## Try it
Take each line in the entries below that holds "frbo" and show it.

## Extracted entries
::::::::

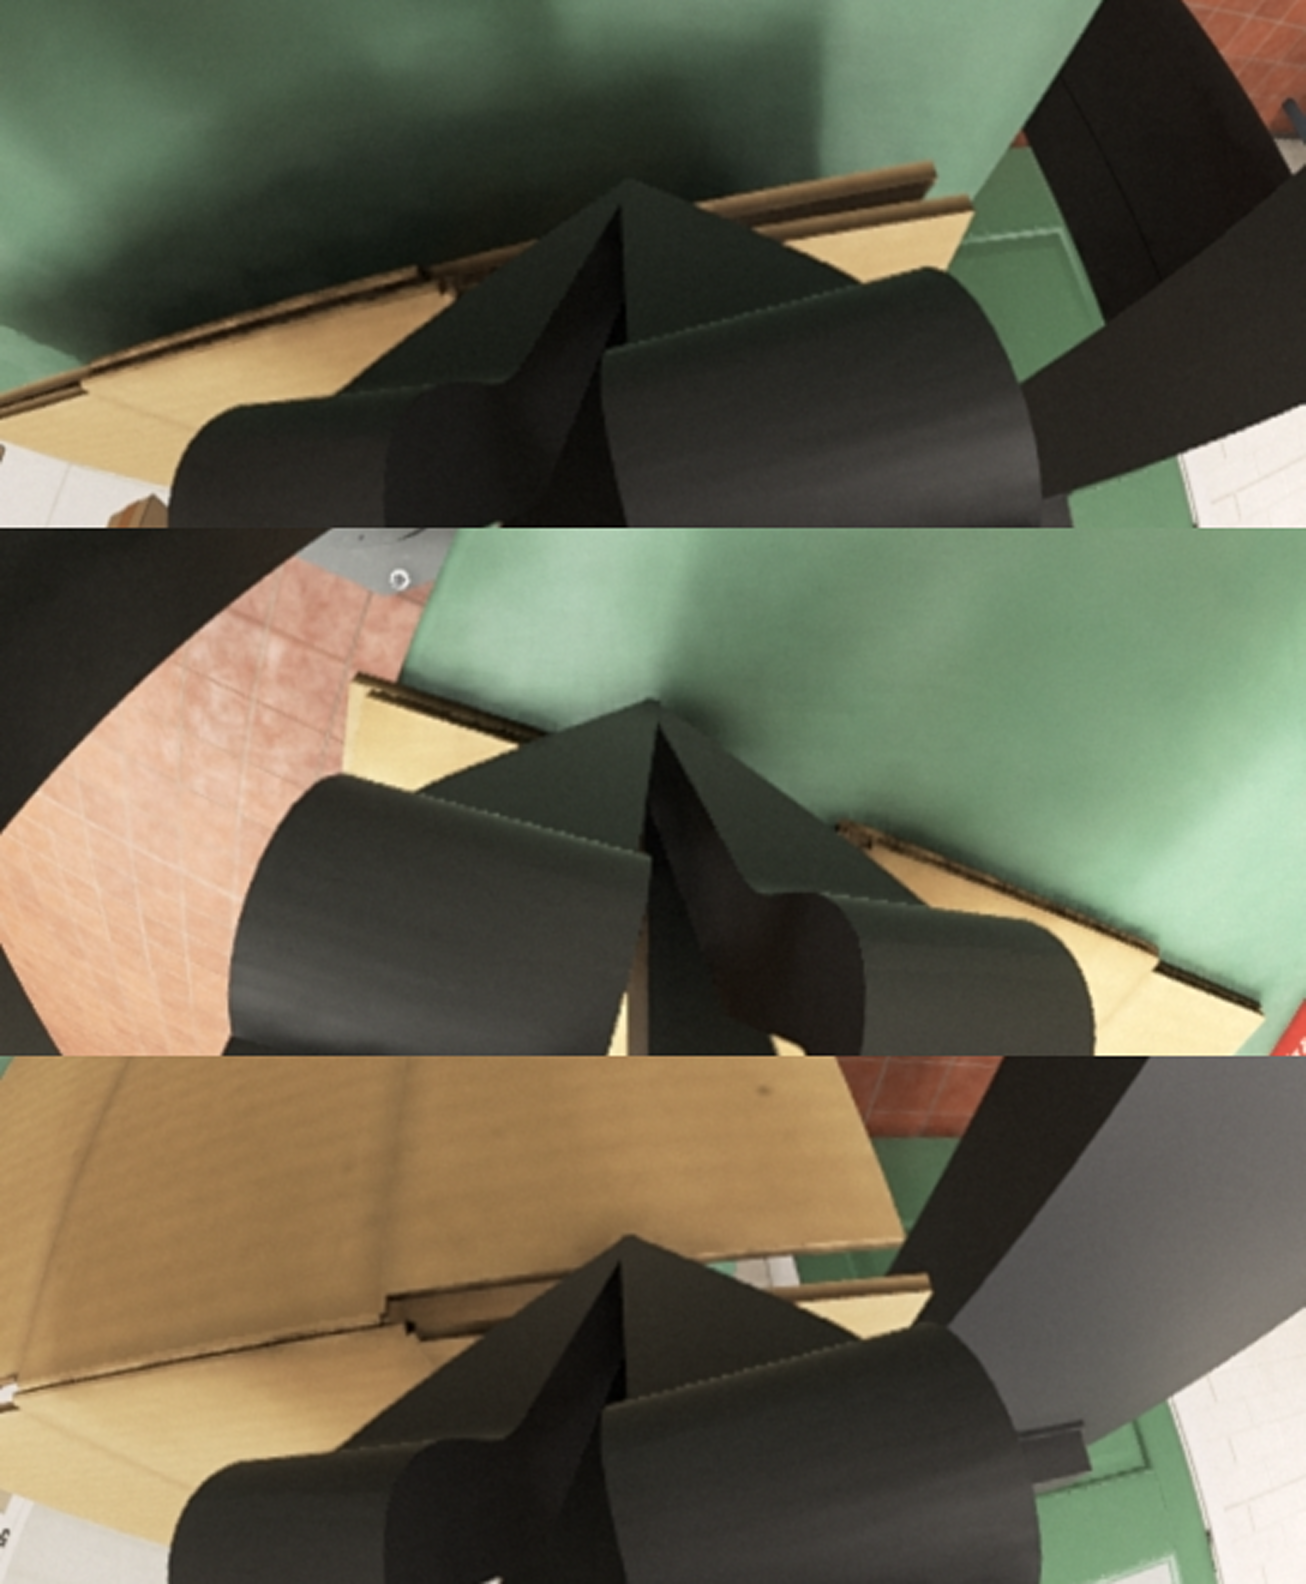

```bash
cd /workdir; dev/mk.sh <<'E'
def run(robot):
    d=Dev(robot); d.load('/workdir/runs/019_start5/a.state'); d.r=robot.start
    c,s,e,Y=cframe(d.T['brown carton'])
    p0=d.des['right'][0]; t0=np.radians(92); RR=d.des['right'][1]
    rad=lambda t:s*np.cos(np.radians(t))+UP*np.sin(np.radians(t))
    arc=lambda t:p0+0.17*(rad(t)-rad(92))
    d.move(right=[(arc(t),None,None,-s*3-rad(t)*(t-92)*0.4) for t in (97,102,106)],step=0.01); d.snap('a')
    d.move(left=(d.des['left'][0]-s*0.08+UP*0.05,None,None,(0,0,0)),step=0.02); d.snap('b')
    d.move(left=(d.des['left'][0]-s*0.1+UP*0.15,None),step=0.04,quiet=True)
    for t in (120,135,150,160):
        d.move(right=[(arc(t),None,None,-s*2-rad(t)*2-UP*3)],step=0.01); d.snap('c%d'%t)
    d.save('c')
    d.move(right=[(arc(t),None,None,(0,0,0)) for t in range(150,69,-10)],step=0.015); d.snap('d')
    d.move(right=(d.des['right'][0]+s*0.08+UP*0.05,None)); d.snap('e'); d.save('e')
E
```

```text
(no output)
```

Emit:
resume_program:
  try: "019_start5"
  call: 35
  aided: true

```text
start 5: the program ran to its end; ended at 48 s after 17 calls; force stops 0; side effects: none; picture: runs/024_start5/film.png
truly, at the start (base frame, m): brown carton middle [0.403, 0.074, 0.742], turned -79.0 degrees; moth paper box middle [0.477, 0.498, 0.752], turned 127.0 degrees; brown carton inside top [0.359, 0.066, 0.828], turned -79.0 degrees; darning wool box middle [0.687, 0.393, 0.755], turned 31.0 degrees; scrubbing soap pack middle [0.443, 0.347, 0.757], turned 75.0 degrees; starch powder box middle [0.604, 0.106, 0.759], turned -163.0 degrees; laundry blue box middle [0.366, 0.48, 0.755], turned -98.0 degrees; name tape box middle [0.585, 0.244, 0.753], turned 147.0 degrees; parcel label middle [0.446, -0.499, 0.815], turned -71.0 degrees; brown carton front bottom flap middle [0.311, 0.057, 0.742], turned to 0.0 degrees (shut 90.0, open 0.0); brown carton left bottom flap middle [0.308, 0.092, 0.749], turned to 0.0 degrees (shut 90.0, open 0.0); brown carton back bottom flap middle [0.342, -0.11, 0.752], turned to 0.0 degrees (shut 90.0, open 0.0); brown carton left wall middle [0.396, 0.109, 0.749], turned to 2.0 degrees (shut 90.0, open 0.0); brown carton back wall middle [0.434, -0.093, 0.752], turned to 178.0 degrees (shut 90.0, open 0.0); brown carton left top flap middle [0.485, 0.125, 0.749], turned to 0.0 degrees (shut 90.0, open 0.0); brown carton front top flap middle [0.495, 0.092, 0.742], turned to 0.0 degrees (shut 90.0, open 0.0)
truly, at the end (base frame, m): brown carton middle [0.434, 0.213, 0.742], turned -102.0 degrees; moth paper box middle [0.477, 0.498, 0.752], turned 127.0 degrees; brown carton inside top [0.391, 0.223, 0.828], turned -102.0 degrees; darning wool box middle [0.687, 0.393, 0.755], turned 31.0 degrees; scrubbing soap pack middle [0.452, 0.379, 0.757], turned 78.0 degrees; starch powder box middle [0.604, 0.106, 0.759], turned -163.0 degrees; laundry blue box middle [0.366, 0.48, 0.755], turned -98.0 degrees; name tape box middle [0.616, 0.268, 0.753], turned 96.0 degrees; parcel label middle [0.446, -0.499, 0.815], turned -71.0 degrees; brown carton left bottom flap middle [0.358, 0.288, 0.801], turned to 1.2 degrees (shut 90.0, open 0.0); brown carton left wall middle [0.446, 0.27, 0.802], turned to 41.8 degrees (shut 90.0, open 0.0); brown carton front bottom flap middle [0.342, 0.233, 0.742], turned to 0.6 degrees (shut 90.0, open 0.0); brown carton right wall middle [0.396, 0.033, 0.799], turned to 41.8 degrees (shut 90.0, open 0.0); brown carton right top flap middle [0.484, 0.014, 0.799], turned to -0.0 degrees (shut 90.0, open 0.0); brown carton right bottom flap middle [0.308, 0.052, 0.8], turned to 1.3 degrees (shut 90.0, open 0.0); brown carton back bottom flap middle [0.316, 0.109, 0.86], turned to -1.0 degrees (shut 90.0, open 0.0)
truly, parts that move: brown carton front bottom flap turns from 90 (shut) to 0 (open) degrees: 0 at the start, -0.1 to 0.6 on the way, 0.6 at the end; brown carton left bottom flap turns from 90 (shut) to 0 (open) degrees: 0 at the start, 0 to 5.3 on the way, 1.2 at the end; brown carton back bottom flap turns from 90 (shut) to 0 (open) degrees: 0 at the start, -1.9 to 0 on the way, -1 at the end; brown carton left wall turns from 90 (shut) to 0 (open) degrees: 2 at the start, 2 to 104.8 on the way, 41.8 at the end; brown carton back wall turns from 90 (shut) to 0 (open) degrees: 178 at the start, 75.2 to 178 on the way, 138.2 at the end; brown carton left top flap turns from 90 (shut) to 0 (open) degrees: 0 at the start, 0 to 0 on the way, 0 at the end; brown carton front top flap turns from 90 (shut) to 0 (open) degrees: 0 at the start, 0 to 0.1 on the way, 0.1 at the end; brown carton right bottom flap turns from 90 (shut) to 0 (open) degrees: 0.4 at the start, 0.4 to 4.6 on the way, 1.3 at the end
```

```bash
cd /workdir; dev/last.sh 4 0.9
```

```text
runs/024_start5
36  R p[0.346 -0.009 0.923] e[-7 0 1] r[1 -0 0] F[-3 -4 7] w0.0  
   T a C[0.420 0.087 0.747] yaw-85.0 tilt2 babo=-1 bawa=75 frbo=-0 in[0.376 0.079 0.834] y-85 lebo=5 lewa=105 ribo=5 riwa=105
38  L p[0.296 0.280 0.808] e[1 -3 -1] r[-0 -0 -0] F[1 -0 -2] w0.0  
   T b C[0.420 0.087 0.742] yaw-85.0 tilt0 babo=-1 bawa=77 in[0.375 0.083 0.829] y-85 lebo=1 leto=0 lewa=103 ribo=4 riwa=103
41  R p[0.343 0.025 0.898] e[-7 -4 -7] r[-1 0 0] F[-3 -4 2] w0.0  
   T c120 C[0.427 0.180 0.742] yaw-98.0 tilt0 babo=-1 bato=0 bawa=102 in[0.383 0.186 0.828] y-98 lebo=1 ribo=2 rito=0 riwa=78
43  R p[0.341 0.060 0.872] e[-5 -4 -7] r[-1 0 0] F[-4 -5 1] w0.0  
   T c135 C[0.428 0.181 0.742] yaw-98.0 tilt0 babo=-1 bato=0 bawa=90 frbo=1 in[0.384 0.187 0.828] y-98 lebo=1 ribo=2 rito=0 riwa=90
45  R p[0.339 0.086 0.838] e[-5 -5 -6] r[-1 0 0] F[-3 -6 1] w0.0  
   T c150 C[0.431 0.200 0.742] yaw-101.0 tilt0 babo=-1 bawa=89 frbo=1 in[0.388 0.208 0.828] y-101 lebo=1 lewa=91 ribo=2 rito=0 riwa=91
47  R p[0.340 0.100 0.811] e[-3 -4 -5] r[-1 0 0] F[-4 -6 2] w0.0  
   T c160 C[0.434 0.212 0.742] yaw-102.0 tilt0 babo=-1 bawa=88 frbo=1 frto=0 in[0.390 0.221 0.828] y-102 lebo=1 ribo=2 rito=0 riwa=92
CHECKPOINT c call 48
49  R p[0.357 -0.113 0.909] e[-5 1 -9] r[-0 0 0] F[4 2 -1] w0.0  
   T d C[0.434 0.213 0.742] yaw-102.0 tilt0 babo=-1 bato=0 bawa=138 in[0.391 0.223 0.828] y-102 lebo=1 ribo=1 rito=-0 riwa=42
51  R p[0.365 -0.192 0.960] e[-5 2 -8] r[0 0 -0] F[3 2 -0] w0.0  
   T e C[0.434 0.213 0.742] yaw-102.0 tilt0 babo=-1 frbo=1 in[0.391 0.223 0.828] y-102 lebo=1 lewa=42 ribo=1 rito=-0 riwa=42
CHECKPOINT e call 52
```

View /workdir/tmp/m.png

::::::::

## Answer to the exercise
   T a C[0.420 0.087 0.747] yaw-85.0 tilt2 babo=-1 bawa=75 frbo=-0 in[0.376 0.079 0.834] y-85 lebo=5 lewa=105 ribo=5 riwa=105
   T c135 C[0.428 0.181 0.742] yaw-98.0 tilt0 babo=-1 bato=0 bawa=90 frbo=1 in[0.384 0.187 0.828] y-98 lebo=1 ribo=2 rito=0 riwa=90
   T c150 C[0.431 0.200 0.742] yaw-101.0 tilt0 babo=-1 bawa=89 frbo=1 in[0.388 0.208 0.828] y-101 lebo=1 lewa=91 ribo=2 rito=0 riwa=91
   T c160 C[0.434 0.212 0.742] yaw-102.0 tilt0 babo=-1 bawa=88 frbo=1 frto=0 in[0.390 0.221 0.828] y-102 lebo=1 ribo=2 rito=0 riwa=92
   T e C[0.434 0.213 0.742] yaw-102.0 tilt0 babo=-1 frbo=1 in[0.391 0.223 0.828] y-102 lebo=1 lewa=42 ribo=1 rito=-0 riwa=42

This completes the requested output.